None of that stuff mattered though. Not to me. It didn't matter what my friend said in praise, I was never going to read the book, not coming off of that hideous error. For one, it meant that the character was a certified moron. For two, it meant that the author was a certified moron. Why would I want to waste my time reading about a fool, as written by a fool? All the good qualities of the book would remain undiscovered, because I couldn't trust the author to be any damn good after that gross error.
I've wondered, since then, if my friend did the right thing. Because, they knew the truth. They told her to fix it, and in the face of facts and evidence, she chose to leave it in as wrong. I'm sure my friend got shouted at. Threatened to be replaced. Told they were stupid and wrong. They probably just had to let that error slide in the name of getting the whole book out.
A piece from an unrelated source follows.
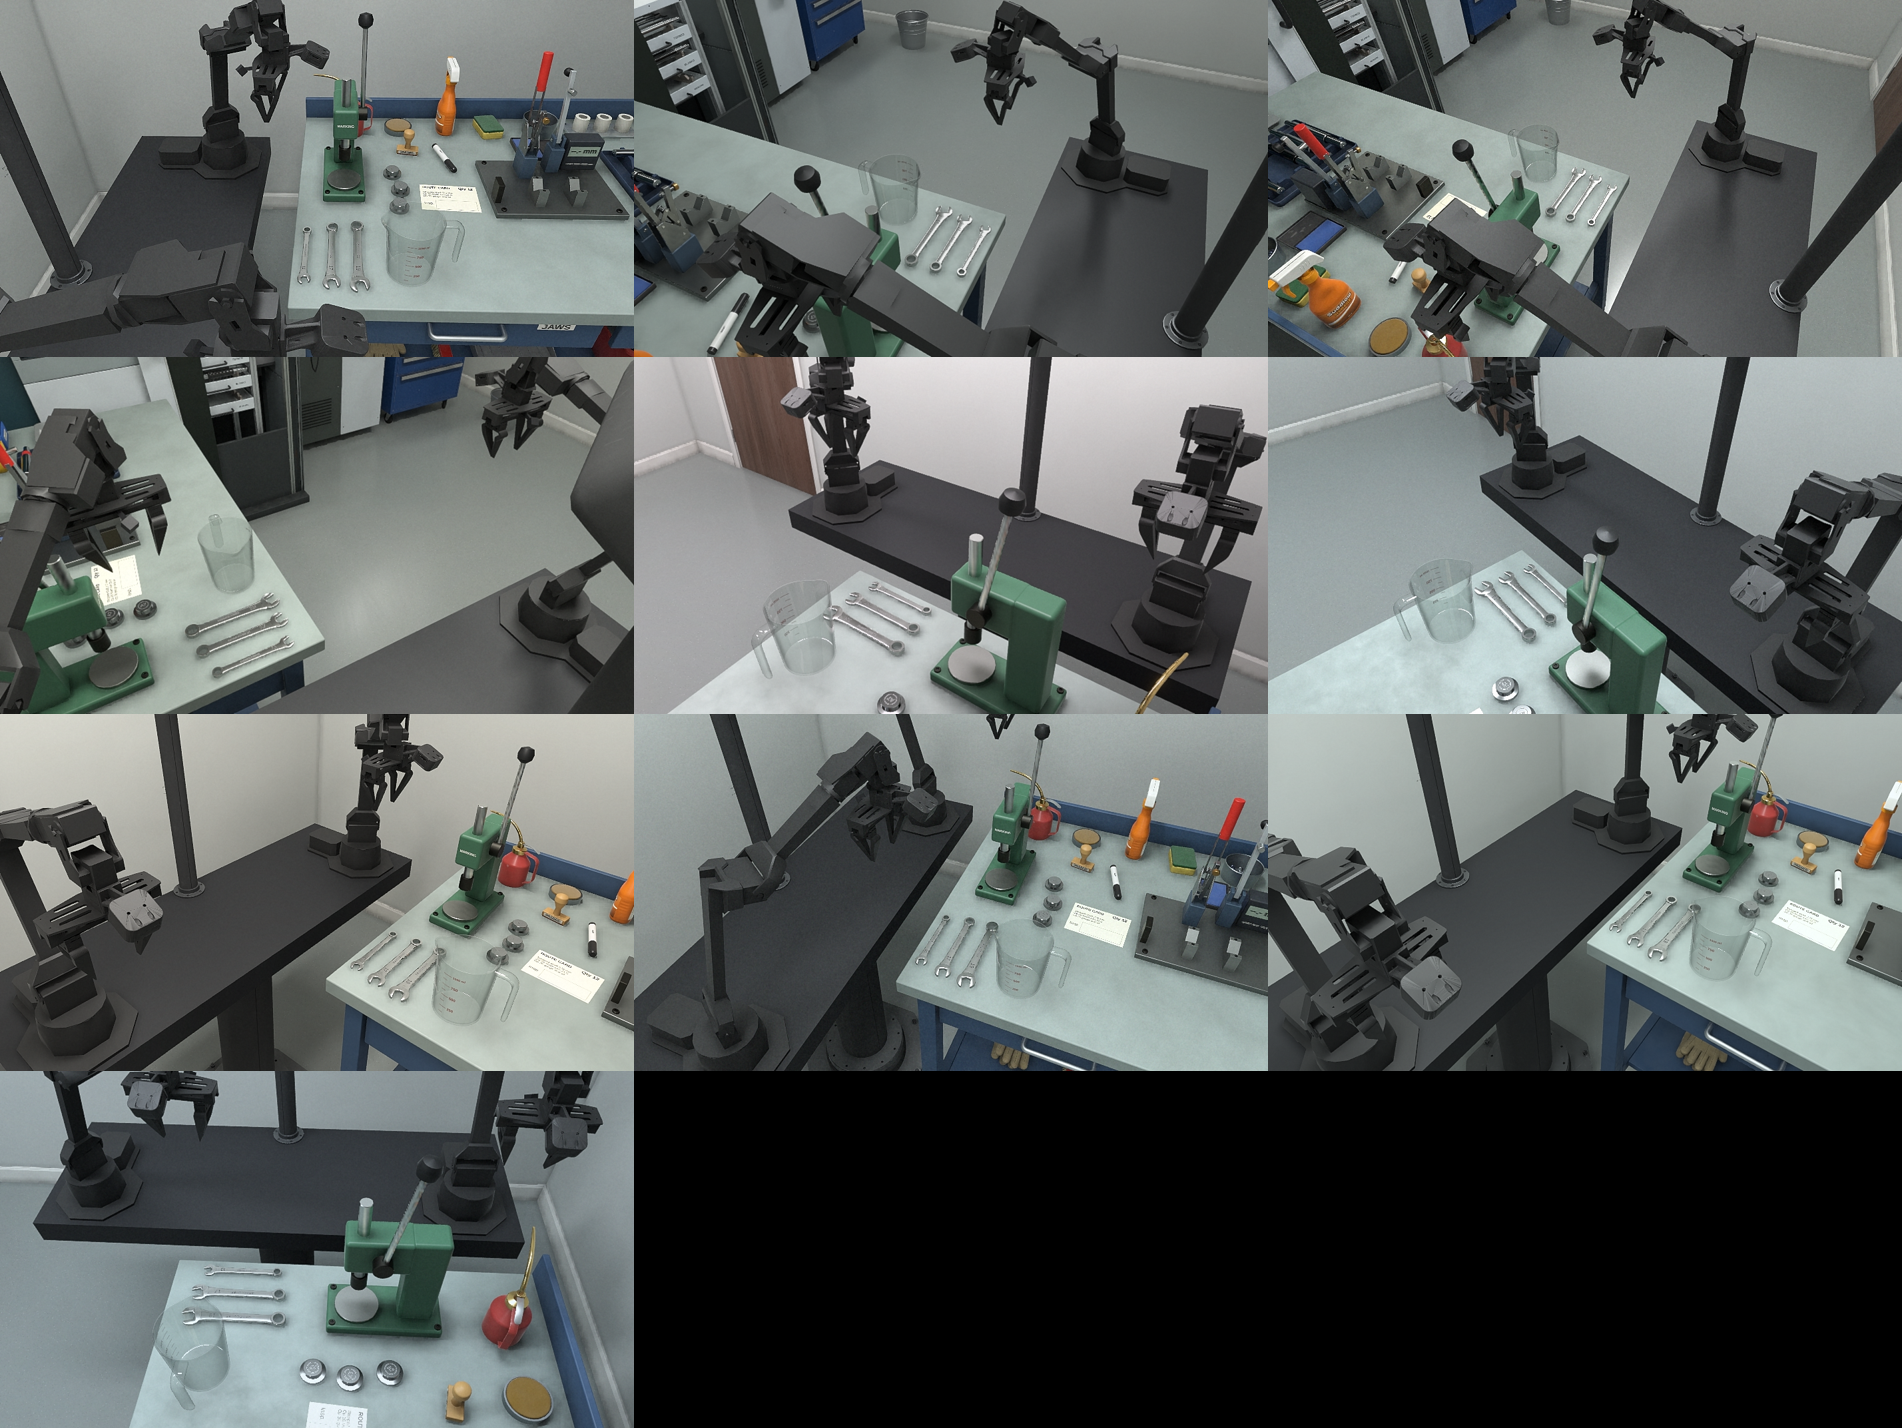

Should my friend have stuck to their guns? Because now their name is on this book as the editor, a book with a mistake. Part of their job was to catch things like that. So having your name on a book like that says that you can't do part of your job. Even if the plot is tight and the characters are fleshed out and real and the dialogue flows. You still messed up.
But part of it is making it in an industry. In small publishing, my friend was already busting their butt to succeed. If they told this author to take a hike, they could damage their reputation and their chances of future work.
This all made me question my friend, even though I knew they were probably stuck between a rock and a hard place. It made me question the publishing industry and the clique-like imprints even more.
Listen to your editors, kids.
A reader's trust must be kept.
Same for users, consumers of art, anything where it is imperative to the work that they user make it to the end. If you can't keep our trust, we'll quit before we see your point. And then, what's the point?